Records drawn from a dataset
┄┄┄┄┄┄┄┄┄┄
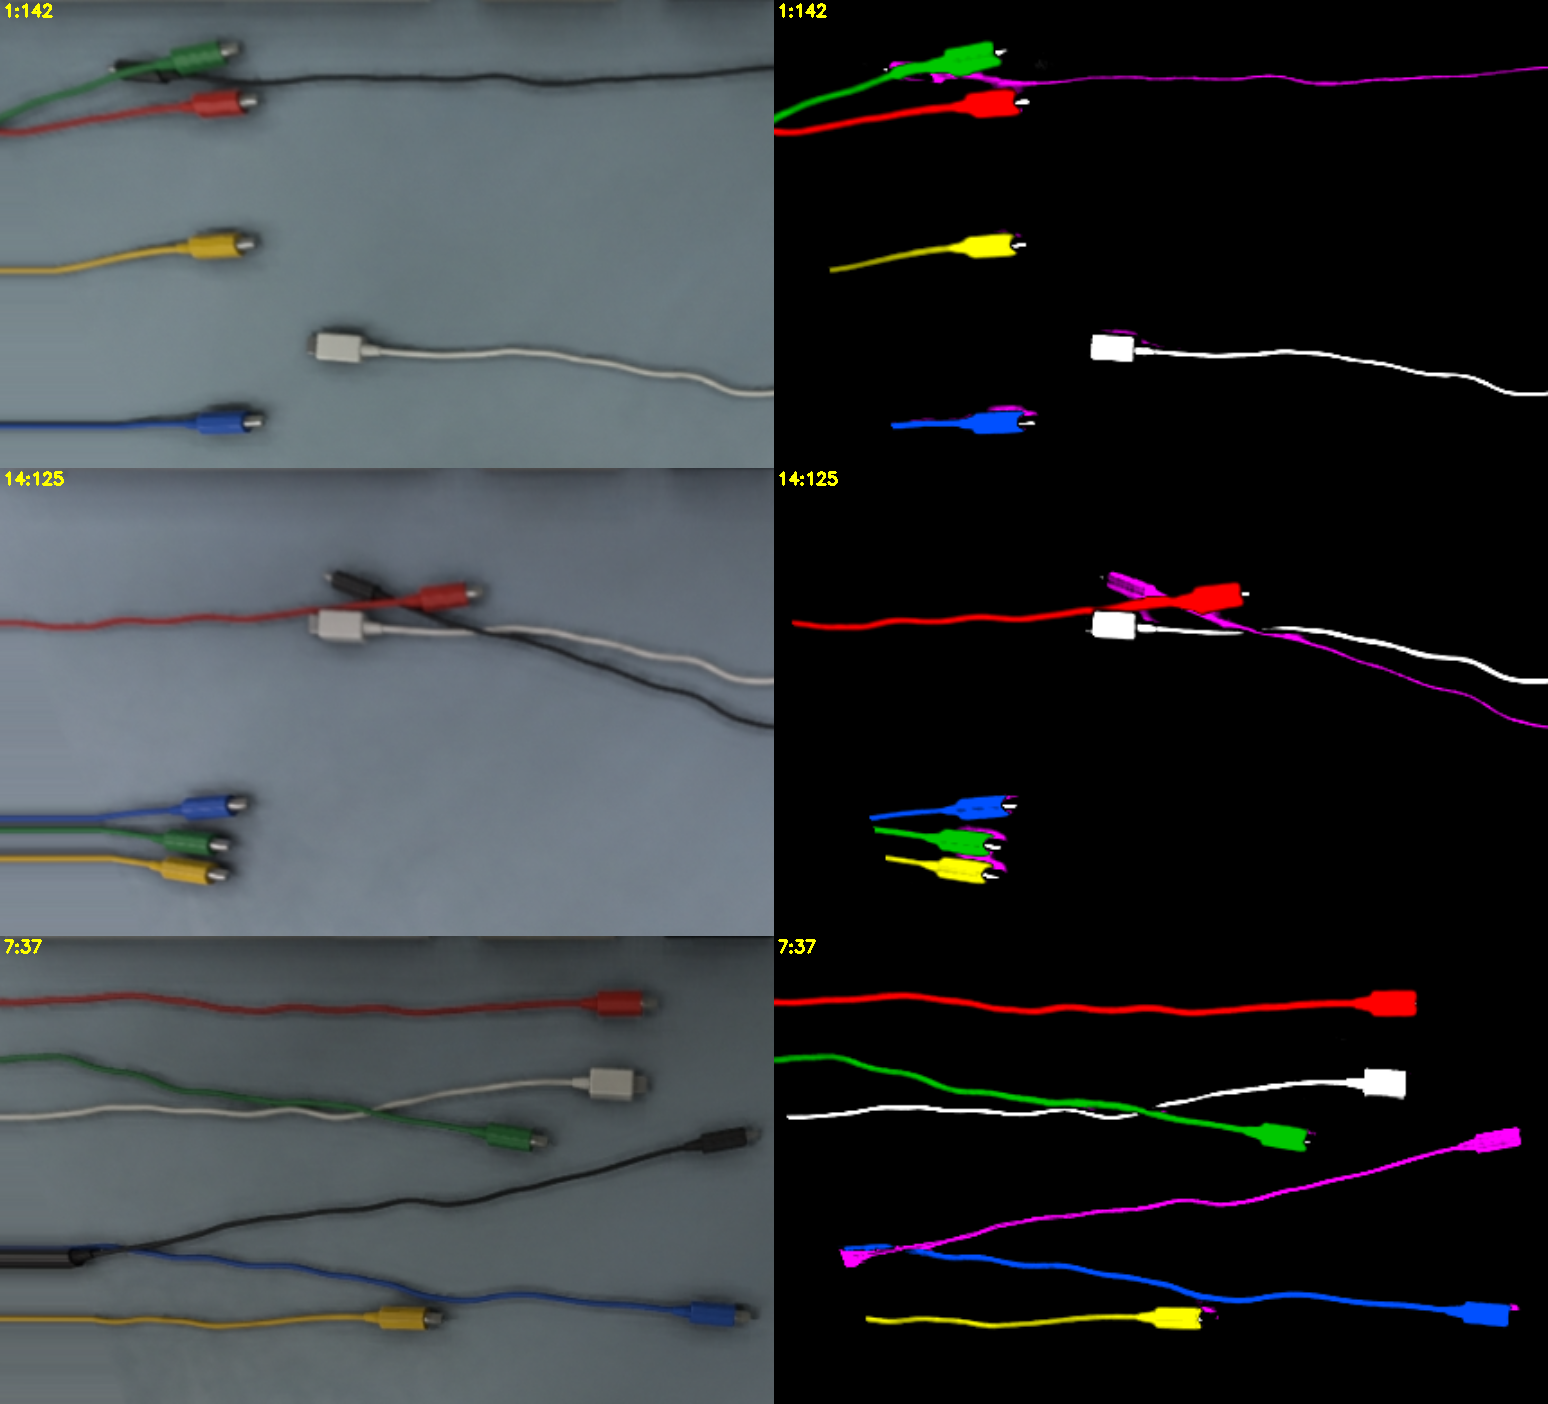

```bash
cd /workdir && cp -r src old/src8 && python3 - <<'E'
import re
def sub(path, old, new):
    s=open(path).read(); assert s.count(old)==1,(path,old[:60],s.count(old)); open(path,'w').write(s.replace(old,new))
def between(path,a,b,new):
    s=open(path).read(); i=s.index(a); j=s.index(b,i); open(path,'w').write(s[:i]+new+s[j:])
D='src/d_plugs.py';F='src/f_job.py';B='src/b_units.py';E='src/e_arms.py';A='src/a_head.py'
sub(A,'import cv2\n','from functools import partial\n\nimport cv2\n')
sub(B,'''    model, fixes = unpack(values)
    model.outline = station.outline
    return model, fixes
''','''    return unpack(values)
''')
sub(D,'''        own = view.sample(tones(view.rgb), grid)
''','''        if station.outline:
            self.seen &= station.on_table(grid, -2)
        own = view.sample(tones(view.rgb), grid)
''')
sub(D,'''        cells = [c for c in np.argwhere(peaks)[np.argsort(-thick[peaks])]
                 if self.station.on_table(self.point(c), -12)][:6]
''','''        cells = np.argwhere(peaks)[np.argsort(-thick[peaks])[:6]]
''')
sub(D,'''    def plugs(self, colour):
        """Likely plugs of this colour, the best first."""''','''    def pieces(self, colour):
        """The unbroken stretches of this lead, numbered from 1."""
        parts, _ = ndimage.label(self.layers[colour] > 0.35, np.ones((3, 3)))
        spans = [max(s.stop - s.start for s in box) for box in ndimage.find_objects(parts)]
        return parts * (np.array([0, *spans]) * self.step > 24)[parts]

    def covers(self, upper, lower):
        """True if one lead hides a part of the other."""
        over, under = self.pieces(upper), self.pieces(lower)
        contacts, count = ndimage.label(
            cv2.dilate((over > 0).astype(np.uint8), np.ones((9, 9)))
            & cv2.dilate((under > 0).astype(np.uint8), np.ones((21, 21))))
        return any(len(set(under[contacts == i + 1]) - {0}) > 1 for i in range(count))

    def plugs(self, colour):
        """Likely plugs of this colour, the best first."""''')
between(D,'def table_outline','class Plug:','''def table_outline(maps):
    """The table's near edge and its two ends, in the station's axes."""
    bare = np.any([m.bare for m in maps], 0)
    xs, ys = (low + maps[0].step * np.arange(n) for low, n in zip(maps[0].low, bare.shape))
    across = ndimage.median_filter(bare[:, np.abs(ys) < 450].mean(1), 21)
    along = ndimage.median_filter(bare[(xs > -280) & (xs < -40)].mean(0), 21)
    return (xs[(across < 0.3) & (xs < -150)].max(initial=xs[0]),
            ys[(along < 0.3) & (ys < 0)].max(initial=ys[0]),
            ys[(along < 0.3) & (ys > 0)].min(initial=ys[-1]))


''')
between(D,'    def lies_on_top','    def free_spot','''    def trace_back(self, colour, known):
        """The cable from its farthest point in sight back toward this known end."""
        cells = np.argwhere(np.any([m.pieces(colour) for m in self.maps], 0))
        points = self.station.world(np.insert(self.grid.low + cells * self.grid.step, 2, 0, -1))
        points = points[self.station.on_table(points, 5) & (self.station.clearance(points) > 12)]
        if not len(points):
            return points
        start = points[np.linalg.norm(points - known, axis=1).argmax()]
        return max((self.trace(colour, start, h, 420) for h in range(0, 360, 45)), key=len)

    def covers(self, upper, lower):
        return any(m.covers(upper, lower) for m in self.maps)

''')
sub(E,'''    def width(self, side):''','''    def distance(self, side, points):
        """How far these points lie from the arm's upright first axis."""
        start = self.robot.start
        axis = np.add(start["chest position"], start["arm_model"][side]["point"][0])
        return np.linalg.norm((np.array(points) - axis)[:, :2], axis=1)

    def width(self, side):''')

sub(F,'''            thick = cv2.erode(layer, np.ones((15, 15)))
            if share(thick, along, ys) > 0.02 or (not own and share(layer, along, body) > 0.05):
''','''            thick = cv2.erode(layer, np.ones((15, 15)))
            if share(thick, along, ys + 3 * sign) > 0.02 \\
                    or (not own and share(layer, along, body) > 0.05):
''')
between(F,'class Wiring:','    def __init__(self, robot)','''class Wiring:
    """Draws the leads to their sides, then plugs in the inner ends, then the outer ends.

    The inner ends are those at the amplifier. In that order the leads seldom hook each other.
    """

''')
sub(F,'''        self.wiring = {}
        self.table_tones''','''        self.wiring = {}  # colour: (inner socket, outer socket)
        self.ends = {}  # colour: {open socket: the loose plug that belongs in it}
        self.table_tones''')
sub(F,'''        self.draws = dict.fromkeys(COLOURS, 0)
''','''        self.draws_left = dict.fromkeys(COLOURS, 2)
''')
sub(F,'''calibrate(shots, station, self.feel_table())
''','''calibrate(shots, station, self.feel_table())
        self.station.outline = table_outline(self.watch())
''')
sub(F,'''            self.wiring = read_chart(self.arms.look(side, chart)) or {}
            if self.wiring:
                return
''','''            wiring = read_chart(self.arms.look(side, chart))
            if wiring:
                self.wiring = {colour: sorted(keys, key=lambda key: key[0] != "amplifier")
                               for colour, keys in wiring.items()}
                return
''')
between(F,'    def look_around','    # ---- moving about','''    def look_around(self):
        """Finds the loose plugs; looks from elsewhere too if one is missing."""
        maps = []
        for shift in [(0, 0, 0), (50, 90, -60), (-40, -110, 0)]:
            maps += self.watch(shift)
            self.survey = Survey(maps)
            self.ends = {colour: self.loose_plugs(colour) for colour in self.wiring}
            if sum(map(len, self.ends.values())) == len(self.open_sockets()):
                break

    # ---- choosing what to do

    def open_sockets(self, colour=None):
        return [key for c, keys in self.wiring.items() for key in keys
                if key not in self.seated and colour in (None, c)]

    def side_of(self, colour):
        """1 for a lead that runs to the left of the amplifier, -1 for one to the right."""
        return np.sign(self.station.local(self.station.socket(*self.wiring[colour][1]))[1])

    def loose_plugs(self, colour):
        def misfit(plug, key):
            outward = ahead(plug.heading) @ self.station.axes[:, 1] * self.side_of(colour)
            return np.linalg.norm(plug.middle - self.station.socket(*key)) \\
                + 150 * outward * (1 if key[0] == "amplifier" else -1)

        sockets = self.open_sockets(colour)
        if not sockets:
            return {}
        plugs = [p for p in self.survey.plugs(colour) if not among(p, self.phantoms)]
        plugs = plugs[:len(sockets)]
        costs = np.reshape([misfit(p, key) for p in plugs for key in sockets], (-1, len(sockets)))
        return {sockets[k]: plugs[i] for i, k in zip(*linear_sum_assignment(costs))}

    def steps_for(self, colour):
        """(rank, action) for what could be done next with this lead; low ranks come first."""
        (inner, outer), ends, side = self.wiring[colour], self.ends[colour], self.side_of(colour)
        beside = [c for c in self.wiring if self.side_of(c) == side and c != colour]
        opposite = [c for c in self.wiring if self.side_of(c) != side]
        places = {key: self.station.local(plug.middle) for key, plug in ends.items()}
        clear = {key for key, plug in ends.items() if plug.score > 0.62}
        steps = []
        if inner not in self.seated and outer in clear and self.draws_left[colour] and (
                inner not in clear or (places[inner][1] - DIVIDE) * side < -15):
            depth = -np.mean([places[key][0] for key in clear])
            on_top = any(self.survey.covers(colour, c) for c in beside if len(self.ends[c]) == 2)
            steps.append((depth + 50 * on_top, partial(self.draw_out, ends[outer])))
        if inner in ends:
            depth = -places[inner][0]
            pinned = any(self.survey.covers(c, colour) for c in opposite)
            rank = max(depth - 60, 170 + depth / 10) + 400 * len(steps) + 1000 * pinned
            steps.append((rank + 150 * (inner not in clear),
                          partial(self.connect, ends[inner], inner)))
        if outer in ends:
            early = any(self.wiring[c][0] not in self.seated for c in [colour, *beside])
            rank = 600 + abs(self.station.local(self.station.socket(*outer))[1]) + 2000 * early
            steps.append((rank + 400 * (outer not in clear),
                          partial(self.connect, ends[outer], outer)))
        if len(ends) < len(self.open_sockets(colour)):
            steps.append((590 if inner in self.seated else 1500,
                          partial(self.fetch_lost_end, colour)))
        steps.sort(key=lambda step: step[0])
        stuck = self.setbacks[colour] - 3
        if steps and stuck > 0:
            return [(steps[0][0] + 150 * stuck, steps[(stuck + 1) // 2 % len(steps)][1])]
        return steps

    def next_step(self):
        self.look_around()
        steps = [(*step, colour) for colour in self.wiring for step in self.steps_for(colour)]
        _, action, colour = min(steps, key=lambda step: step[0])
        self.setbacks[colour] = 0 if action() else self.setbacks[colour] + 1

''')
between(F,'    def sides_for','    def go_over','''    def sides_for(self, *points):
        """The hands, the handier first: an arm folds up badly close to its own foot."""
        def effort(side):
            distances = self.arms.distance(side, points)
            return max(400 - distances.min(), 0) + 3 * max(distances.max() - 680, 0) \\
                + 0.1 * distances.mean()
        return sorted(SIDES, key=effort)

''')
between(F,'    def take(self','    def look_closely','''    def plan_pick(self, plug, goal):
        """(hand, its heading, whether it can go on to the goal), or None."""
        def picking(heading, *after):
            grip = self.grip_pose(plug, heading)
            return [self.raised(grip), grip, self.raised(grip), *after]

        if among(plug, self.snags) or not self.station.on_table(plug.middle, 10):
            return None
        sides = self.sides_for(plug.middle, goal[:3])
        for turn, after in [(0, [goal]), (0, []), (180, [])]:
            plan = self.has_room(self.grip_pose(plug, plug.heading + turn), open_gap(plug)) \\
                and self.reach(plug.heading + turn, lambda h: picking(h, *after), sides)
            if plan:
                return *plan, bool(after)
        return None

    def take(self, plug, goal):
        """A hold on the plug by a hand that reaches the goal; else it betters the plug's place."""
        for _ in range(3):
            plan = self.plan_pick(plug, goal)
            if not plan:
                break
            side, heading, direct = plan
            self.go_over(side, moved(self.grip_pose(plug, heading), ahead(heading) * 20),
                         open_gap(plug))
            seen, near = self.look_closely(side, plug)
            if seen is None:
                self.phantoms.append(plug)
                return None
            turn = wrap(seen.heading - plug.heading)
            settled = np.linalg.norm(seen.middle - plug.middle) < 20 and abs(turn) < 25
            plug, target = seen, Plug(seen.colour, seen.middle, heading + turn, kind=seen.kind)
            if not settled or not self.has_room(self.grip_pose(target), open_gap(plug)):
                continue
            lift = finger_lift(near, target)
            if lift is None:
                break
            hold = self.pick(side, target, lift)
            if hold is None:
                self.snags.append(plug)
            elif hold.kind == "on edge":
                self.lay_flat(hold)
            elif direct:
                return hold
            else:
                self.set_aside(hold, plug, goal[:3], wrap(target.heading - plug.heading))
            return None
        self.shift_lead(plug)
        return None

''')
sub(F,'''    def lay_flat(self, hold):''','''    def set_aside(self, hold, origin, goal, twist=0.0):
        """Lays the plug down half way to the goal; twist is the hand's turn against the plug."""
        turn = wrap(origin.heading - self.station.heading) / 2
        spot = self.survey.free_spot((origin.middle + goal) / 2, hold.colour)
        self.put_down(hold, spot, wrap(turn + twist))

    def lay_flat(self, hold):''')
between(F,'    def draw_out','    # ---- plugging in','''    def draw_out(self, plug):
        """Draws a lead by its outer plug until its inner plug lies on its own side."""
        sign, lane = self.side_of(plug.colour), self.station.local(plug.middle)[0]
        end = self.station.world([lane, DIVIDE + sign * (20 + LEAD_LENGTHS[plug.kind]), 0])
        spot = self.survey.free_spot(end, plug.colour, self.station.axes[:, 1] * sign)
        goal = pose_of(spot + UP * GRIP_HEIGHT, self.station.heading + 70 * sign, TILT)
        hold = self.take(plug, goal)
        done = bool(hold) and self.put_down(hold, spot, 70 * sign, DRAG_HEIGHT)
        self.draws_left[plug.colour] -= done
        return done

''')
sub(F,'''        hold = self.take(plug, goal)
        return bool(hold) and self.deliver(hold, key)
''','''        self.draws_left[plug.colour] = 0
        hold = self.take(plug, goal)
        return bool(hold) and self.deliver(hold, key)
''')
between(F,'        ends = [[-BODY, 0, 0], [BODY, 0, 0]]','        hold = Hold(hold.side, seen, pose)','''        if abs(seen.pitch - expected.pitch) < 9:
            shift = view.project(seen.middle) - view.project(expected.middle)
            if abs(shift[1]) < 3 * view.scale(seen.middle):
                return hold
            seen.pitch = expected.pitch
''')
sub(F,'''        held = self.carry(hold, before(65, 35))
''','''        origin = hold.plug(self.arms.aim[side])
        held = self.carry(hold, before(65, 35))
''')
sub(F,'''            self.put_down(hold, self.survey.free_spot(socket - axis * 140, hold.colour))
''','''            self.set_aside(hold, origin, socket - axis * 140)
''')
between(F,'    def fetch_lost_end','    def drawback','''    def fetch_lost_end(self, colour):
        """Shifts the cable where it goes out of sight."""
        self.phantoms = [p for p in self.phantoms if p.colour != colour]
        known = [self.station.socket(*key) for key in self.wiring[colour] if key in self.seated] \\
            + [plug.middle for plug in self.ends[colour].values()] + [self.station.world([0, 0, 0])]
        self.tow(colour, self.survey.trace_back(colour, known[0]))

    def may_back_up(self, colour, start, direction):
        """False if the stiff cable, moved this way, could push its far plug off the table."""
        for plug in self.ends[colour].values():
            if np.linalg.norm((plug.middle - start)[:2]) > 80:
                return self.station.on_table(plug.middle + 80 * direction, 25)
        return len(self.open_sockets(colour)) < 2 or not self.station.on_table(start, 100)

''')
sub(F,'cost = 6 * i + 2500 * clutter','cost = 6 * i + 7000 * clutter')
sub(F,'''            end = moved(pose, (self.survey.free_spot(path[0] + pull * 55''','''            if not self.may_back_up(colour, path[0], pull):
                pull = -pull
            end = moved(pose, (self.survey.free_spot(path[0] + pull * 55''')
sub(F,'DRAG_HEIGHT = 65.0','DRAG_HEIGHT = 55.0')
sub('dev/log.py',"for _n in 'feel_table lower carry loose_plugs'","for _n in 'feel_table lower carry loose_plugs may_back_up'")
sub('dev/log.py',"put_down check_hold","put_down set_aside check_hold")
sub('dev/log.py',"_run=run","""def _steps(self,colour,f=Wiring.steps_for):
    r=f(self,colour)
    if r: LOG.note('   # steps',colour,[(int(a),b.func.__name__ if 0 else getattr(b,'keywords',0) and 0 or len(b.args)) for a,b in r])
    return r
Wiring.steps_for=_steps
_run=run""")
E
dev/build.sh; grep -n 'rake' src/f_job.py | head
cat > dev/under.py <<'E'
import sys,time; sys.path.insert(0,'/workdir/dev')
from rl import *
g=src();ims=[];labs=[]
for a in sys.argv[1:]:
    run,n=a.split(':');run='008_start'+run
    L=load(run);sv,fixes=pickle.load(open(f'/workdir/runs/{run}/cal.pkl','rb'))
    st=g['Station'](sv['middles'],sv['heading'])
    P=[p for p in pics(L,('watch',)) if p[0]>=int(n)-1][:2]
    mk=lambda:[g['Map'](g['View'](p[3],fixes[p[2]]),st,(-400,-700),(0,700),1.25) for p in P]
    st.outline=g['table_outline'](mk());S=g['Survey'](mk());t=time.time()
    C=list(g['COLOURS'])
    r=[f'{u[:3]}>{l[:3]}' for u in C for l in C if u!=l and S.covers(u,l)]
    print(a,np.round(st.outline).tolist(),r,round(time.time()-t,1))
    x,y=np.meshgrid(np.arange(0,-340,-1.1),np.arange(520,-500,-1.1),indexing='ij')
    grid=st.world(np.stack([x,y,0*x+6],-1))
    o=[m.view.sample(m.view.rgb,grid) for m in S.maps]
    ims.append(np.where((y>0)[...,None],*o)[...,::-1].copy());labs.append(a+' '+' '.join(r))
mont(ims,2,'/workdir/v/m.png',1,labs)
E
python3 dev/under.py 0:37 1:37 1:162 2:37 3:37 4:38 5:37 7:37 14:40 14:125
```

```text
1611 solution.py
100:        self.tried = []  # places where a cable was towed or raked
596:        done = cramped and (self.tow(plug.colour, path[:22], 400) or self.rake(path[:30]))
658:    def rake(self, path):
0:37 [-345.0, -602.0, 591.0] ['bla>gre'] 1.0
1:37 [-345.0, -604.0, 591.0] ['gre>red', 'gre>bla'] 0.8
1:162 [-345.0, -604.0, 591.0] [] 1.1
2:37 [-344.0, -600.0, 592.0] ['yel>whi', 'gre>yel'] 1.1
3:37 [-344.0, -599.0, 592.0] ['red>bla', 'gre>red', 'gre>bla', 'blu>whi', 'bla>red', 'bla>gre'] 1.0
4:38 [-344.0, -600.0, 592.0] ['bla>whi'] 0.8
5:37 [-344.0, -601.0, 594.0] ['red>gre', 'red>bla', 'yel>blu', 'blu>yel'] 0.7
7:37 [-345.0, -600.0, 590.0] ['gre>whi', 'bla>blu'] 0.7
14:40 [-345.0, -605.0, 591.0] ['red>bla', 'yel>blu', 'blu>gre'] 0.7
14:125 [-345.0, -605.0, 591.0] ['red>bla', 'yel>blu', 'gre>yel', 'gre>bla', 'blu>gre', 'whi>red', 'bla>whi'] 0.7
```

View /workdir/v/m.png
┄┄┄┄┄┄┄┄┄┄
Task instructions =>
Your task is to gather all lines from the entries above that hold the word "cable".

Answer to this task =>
        """The cable from its farthest point in sight back toward this known end."""
        """Shifts the cable where it goes out of sight."""
        """False if the stiff cable, moved this way, could push its far plug off the table."""
100:        self.tried = []  # places where a cable was towed or raked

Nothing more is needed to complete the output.